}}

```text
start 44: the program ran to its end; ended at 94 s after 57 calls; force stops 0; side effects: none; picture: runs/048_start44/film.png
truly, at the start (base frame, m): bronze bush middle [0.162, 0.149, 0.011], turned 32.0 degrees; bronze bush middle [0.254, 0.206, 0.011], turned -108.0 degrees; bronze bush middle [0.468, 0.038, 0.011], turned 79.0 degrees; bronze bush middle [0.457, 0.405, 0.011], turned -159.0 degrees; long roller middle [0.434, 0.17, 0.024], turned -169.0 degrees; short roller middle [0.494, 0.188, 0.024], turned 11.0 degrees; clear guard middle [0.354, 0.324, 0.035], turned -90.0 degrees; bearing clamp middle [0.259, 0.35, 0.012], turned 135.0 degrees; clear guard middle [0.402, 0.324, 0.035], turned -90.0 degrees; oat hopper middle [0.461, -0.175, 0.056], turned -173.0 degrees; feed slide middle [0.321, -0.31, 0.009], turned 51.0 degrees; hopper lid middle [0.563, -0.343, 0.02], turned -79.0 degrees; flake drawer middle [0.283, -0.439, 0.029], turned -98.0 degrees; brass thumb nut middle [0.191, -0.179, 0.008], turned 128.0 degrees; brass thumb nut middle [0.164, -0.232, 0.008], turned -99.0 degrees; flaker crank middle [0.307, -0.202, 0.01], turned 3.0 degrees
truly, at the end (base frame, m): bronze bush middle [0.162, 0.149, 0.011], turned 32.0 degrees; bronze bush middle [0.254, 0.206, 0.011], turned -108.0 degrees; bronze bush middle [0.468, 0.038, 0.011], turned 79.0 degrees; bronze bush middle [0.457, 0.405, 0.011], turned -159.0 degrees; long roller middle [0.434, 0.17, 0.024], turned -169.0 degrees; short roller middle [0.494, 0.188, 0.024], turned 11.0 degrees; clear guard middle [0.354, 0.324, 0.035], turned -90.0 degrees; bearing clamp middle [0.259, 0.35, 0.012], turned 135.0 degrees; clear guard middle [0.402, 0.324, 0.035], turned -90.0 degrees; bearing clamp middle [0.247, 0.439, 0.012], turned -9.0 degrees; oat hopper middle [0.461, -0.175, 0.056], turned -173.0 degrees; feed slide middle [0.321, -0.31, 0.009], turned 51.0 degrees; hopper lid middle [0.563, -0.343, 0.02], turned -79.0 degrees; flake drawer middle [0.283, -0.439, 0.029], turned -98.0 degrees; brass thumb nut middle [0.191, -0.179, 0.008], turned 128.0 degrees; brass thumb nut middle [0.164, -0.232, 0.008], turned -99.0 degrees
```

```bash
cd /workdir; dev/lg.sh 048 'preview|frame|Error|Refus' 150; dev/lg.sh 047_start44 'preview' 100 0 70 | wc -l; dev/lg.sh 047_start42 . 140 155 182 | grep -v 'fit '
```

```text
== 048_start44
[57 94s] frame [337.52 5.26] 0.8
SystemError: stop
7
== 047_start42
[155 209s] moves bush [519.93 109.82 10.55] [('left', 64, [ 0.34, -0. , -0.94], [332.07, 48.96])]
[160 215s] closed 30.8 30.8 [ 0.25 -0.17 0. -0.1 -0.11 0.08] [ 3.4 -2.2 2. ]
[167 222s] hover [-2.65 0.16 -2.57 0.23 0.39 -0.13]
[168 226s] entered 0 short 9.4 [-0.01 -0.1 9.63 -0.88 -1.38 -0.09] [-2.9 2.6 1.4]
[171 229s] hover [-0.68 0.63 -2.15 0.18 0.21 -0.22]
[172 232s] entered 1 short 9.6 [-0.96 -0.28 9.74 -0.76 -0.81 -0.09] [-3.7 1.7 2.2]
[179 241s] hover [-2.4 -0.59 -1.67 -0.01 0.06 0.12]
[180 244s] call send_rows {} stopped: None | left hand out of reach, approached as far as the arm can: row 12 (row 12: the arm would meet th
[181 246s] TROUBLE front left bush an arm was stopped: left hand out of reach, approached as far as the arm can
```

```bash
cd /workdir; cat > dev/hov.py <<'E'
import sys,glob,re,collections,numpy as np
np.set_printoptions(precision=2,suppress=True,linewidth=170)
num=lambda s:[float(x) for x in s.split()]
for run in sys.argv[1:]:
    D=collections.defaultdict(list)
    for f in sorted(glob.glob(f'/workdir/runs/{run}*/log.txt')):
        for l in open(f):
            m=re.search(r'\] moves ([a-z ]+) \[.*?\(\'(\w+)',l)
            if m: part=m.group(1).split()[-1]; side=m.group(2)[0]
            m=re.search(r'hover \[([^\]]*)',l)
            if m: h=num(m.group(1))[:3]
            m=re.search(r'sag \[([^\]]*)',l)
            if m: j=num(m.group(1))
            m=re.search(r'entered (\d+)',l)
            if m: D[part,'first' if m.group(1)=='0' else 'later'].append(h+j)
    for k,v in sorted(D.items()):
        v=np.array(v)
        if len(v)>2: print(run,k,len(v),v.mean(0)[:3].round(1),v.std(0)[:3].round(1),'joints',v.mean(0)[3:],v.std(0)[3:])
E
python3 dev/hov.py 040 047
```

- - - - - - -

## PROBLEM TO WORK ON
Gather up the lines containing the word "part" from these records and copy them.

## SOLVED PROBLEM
            if m: part=m.group(1).split()[-1]; side=m.group(2)[0]
            if m: D[part,'first' if m.group(1)=='0' else 'later'].append(h+j)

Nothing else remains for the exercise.